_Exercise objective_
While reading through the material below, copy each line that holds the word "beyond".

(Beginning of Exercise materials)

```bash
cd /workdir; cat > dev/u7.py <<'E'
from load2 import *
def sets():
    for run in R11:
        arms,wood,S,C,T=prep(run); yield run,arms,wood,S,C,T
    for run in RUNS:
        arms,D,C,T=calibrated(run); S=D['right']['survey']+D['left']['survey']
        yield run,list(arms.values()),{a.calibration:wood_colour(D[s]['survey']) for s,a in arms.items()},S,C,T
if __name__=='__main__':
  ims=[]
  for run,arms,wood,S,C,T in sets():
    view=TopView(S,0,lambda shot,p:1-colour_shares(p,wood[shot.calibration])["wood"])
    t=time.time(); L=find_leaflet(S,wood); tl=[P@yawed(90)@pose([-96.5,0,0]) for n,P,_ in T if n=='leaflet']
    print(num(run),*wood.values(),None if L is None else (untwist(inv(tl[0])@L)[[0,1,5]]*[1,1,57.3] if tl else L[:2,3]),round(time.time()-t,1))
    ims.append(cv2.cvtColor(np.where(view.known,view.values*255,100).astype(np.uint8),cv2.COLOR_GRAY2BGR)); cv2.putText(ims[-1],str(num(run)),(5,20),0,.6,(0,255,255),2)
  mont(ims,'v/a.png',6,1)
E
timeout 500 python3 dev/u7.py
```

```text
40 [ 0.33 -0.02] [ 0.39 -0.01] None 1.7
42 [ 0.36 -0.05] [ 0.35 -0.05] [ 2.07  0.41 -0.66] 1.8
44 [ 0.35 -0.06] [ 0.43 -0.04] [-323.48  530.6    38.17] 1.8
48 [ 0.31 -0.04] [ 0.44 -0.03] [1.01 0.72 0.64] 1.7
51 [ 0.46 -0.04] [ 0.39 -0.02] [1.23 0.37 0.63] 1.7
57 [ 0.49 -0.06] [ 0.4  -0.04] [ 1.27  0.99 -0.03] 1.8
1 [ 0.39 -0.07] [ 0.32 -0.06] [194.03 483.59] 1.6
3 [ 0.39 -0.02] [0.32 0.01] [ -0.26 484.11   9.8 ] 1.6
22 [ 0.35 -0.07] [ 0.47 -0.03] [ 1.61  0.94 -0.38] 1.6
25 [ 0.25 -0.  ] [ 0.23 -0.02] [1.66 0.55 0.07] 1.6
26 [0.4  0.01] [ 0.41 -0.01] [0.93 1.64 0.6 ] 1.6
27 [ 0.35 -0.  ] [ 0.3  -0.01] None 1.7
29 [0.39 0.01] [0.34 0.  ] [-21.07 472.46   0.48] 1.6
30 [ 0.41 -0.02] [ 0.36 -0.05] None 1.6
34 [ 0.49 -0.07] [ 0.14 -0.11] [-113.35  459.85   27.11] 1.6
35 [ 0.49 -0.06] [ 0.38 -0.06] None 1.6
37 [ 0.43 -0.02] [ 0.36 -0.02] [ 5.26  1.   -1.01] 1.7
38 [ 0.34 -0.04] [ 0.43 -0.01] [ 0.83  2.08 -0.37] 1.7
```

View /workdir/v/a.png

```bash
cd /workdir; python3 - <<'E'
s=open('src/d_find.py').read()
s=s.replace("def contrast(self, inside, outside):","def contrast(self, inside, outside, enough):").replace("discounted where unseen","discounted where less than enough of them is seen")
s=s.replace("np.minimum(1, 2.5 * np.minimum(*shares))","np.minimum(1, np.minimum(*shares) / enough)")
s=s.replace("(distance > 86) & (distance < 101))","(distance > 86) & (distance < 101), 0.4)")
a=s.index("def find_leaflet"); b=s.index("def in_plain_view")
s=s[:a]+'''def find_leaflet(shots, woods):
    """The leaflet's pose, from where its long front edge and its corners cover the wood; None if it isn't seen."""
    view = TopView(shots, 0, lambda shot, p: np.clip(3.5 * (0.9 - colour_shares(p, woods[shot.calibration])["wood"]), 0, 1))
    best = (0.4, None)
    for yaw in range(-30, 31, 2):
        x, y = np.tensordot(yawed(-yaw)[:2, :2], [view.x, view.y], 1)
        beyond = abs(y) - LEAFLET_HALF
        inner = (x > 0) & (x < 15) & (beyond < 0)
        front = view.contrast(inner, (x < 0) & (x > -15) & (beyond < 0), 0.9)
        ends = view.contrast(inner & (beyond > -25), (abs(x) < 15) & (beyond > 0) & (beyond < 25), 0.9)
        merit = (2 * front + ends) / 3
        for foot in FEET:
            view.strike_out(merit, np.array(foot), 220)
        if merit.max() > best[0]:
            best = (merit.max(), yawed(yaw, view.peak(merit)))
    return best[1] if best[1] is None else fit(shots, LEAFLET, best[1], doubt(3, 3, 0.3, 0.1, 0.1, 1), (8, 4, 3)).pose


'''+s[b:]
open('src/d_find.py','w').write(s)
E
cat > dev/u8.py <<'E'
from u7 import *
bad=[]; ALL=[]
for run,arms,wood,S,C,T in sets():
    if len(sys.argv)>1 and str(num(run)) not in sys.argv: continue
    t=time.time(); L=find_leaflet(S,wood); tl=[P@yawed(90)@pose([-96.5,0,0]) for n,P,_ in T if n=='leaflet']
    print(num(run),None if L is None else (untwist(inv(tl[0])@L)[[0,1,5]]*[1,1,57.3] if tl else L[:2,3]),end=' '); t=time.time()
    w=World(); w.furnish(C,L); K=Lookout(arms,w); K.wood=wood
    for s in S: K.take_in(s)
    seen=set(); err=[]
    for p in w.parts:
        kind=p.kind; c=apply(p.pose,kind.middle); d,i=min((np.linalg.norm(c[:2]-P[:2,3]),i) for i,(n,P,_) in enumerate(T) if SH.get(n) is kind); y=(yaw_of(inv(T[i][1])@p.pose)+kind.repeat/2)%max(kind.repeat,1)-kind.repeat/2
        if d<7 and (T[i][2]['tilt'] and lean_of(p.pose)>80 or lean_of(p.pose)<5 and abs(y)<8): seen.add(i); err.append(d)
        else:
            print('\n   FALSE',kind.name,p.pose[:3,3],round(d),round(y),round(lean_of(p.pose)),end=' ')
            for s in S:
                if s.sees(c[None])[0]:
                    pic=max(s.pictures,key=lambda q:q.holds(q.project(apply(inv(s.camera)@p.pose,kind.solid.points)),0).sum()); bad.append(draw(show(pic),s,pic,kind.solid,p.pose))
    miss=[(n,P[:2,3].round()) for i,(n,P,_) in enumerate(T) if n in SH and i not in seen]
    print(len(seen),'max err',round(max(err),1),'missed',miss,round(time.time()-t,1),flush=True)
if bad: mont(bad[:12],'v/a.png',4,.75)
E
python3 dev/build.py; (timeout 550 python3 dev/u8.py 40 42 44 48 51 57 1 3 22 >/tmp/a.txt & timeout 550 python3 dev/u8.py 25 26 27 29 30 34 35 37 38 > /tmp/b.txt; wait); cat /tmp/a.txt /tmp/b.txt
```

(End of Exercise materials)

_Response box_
        beyond = abs(y) - LEAFLET_HALF
        inner = (x > 0) & (x < 15) & (beyond < 0)
        front = view.contrast(inner, (x < 0) & (x > -15) & (beyond < 0), 0.9)
        ends = view.contrast(inner & (beyond > -25), (abs(x) < 15) & (beyond > 0) & (beyond < 25), 0.9)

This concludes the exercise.